For anyone who’s done their financial planning ahead of time, staying with your current strategy is the best way to get through this situation, Cocco says. “We’ve worked on a plan and we put in so much time up front. We prepared for situations like this crisis. Because we do have the plan, it’s time to relax.”
Retirees agree that living affordably is critical
For retirees, Cocco says there needs to be some cushion between expenses and income, and he advises anyone retiring soon start to estimate their expenses. “If they’re not easily met, then there’s no margin of safety. Then, we’ve got to sharpen the pencils and see what else we can do to cut costs.”
All four of the retirees Business Insider checked in with have done this in some way, from sticking to a budget or moving to find lower costs of living.

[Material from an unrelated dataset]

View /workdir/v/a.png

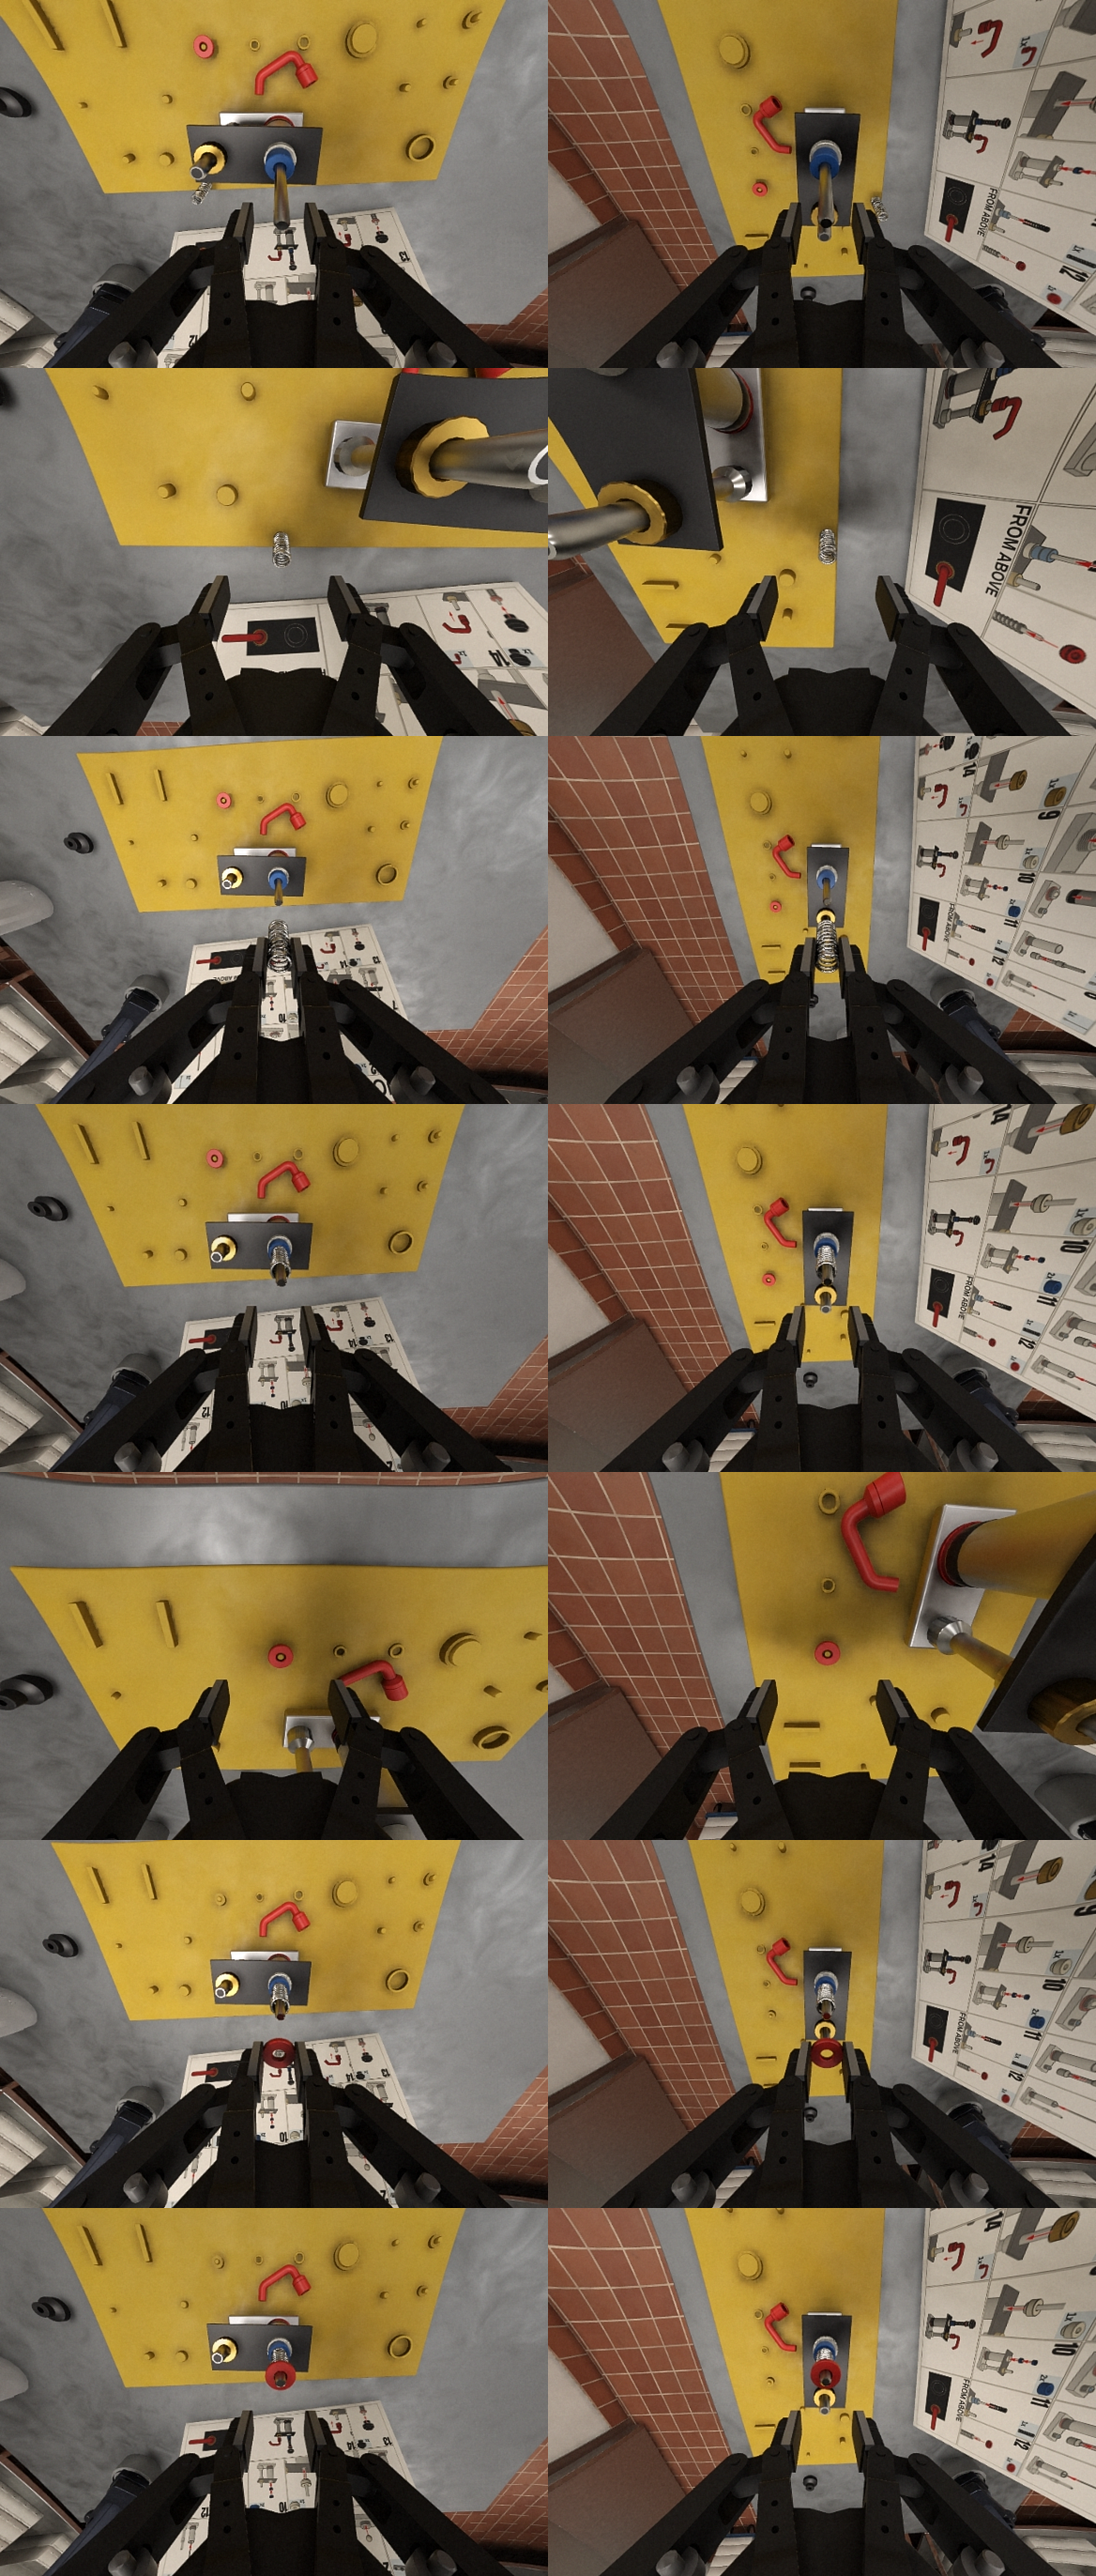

Davidson’s strategy involves living in an efficient, affordable home in New Mexico. “We live within our modest budget and don’t tap into our investments for our monthly expenses,” Davidson says. In some ways, the coronavirus stay-at-home orders is making this easier. He continues, “We’re driving less and not traveling at all.”
For James, keeping expenses low has always been a part of his retirement strategy. He previously told Business Insider that he’s chosen to live a frugal, minimalist lifestyle, and has avoided debt to make retiring easier and more affordable.
The Statons also feel their affordable lifestyle choices have set them up for success. After moving from Las Vegas, Nevada to Cuenca, Ecuador, they found lower costs of living. “We’re comfortable living on our benefits here,” Cynthia told Business Insider. Since they’re living much more affordably, they aren’t concerned that the 2020 stock market drop will affect them as dramatically as the one in 2008.
Keeping costs low is critical for these four retirees. While the stock market drop isn’t hugely affecting them, having low living costs can help them stay afloat, whatever the future brings.